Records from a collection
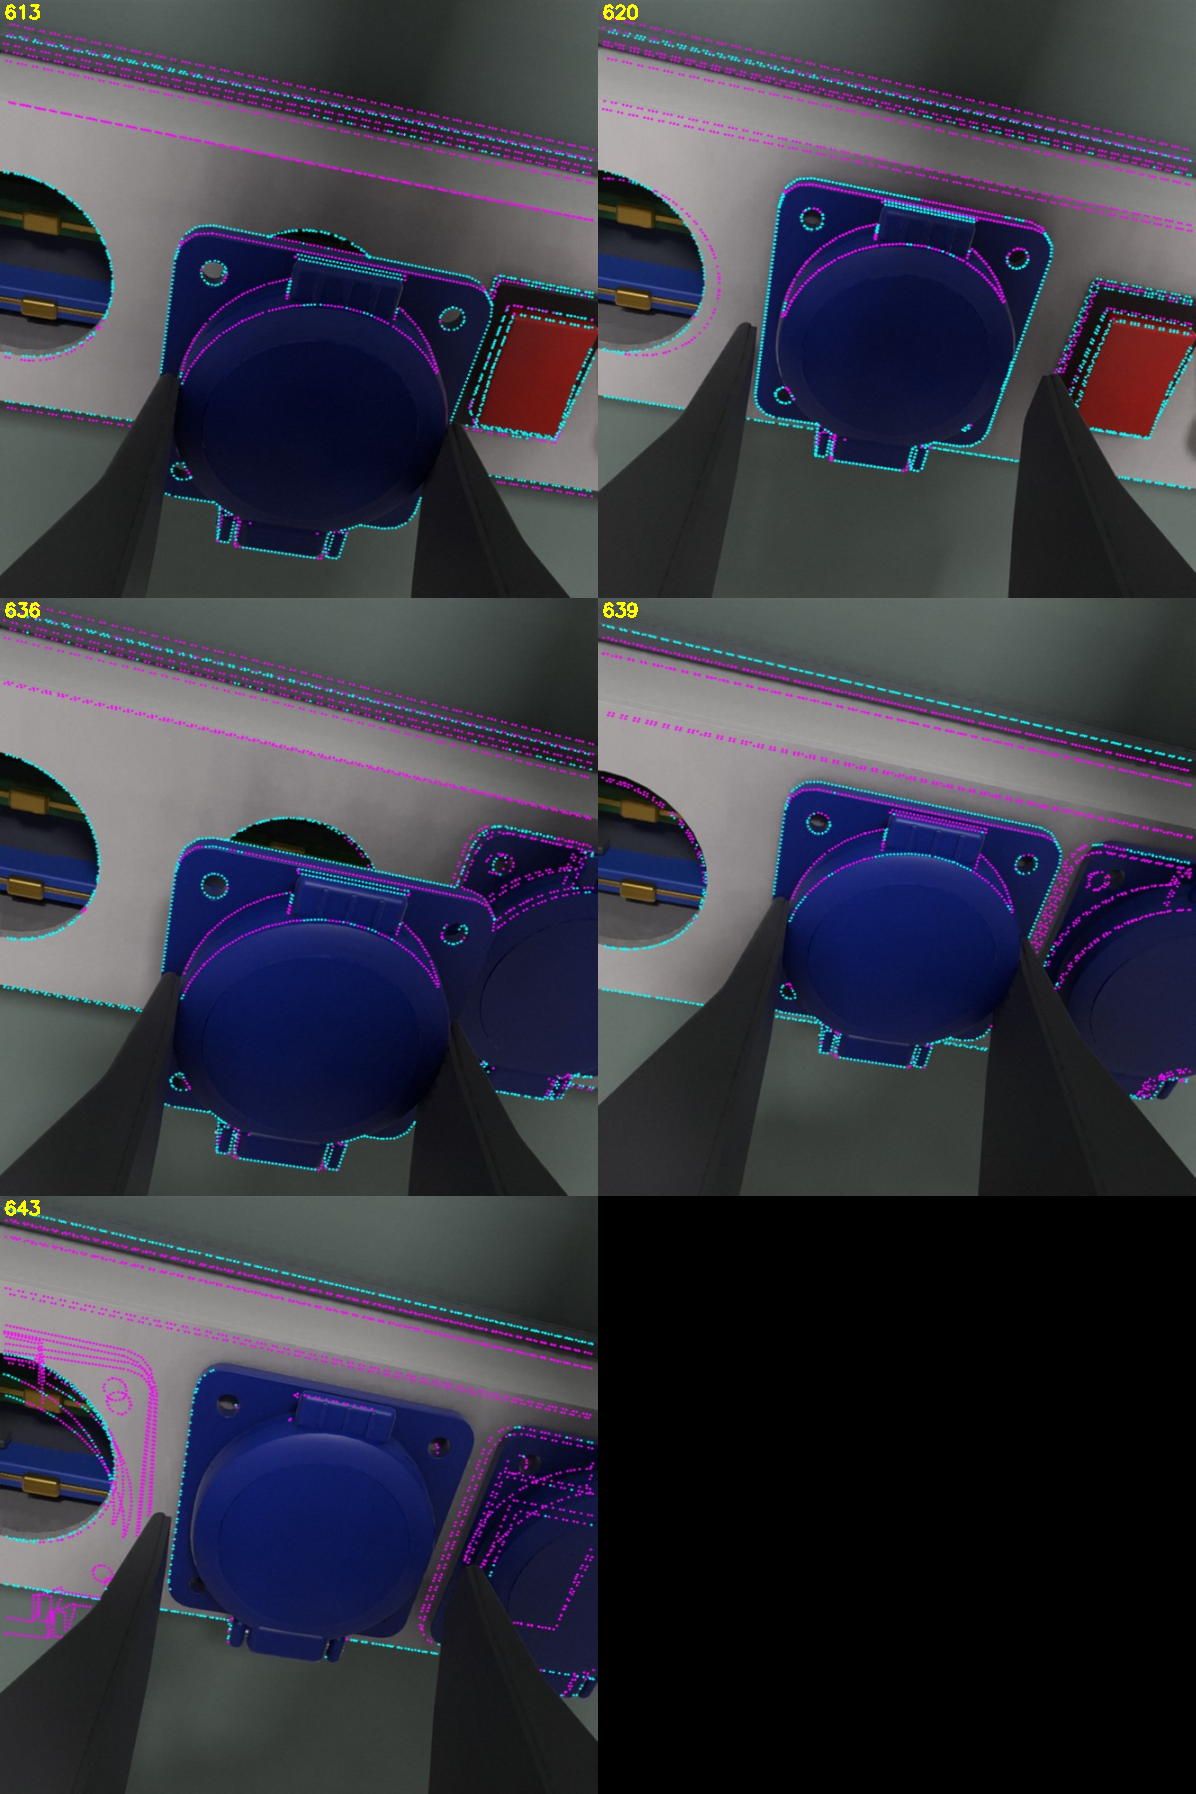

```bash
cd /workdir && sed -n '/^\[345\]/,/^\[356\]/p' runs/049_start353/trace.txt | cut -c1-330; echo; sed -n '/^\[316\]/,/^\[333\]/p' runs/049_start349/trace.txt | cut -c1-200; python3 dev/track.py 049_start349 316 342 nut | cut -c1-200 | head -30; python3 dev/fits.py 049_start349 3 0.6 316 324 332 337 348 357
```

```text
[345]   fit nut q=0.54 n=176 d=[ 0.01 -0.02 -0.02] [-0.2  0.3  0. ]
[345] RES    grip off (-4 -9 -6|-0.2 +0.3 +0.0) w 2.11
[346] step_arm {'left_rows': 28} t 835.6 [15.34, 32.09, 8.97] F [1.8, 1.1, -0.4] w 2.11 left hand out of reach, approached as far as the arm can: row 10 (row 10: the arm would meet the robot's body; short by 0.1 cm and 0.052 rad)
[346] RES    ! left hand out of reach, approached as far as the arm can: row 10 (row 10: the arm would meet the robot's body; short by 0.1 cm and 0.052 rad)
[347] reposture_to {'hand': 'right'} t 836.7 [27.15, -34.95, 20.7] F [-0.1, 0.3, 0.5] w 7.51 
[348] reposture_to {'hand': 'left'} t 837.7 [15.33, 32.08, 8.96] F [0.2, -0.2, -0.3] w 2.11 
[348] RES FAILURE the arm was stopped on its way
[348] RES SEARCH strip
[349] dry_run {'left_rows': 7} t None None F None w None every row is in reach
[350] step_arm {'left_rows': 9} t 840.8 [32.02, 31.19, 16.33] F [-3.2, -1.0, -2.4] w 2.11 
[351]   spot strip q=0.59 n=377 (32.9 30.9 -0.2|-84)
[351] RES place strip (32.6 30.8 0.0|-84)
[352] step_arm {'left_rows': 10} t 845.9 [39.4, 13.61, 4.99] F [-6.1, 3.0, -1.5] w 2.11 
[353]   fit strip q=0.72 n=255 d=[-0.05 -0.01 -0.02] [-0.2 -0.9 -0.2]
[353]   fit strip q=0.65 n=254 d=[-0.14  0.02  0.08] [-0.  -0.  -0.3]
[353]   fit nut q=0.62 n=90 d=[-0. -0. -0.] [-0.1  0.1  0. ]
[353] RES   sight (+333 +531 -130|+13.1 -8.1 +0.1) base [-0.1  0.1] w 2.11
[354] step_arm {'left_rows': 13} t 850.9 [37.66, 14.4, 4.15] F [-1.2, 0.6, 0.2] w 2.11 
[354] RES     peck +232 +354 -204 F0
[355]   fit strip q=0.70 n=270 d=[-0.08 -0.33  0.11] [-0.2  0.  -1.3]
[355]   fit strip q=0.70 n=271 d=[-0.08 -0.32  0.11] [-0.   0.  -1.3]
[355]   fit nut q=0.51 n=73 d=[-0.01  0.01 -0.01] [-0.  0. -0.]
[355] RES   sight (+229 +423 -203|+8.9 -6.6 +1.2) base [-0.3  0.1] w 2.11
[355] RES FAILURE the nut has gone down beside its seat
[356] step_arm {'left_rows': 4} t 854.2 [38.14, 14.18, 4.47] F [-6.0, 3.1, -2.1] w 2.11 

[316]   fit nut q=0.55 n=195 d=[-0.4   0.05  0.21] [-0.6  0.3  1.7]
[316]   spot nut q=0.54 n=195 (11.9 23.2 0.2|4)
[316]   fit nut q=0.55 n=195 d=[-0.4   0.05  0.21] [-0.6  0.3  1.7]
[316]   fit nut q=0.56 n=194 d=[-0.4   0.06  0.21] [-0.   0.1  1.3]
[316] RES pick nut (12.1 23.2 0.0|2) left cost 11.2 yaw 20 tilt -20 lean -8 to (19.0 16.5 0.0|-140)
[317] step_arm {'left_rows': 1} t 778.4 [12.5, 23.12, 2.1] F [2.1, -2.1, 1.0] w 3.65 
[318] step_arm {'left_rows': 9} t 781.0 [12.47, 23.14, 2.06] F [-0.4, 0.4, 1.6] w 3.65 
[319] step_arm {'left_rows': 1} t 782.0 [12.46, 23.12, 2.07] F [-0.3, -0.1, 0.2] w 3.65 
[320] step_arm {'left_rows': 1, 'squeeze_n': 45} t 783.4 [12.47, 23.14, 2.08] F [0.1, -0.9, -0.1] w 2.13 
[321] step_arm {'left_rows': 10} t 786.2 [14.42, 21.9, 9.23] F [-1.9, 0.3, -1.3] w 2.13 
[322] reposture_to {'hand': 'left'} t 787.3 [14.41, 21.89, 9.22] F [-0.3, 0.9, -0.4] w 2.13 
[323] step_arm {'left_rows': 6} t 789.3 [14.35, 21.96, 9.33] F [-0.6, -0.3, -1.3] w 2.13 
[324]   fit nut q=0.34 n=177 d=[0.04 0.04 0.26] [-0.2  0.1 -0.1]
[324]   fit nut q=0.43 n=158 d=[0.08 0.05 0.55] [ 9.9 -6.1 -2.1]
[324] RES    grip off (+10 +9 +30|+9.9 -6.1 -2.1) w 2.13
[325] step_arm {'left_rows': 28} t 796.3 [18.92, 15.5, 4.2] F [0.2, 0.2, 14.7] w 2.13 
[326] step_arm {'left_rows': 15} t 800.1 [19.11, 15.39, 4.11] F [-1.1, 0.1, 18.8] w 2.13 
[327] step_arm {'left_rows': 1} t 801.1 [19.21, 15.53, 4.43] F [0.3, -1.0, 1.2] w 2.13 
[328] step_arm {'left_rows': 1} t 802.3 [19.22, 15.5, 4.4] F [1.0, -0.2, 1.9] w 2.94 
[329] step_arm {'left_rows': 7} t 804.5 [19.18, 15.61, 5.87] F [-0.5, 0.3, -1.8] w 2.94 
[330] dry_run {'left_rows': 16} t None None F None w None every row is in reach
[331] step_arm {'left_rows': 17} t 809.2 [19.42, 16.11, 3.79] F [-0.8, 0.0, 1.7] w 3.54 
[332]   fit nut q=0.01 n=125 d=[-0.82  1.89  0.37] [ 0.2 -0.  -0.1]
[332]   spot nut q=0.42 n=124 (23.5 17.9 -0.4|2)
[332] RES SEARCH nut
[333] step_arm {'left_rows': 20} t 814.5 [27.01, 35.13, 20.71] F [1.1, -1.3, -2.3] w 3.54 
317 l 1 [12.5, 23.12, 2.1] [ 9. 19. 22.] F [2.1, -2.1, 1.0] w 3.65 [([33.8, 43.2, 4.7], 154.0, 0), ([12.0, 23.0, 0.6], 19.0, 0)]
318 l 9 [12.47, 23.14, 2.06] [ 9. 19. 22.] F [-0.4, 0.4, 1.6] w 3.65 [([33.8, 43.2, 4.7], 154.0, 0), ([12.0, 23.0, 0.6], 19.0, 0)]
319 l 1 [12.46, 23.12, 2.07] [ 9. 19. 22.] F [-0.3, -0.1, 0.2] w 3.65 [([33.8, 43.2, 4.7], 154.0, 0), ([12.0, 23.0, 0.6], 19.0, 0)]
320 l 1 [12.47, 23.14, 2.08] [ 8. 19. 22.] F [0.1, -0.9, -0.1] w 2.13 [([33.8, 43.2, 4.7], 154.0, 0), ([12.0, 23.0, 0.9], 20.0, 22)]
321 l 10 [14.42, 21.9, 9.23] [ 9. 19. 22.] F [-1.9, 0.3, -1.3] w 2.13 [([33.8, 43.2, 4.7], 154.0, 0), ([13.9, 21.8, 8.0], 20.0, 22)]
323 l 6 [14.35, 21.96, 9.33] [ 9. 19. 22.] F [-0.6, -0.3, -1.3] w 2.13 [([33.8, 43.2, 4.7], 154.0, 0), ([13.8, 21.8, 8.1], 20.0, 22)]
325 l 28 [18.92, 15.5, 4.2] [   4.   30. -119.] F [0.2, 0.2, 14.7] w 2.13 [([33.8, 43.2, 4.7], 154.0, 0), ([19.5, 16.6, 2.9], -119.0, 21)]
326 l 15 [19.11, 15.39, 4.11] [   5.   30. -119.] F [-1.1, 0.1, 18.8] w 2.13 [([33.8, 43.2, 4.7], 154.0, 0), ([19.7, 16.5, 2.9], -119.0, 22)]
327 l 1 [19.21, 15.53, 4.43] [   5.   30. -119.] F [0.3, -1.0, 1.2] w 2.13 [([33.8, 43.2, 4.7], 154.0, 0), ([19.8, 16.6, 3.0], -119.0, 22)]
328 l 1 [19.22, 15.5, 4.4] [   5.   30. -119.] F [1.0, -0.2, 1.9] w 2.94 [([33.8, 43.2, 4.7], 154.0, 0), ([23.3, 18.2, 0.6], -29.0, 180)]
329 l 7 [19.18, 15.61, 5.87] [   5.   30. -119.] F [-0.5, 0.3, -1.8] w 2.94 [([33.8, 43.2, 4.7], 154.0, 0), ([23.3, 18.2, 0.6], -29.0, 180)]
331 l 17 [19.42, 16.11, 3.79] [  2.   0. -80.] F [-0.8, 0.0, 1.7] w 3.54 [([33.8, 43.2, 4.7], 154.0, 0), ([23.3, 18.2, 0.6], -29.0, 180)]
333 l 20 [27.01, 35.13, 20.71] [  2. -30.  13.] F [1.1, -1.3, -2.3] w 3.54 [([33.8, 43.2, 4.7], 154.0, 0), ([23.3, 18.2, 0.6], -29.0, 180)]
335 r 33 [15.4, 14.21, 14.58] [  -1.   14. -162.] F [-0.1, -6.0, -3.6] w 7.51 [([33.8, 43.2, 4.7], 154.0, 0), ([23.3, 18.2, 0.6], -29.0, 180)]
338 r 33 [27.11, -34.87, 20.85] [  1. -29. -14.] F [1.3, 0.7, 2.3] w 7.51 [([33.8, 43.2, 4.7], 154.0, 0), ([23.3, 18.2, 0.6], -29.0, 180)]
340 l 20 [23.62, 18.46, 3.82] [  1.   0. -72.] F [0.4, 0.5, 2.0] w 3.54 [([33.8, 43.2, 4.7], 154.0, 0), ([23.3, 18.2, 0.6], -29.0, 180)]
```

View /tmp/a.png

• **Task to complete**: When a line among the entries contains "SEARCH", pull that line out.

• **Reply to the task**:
[348] RES SEARCH strip
[332] RES SEARCH nut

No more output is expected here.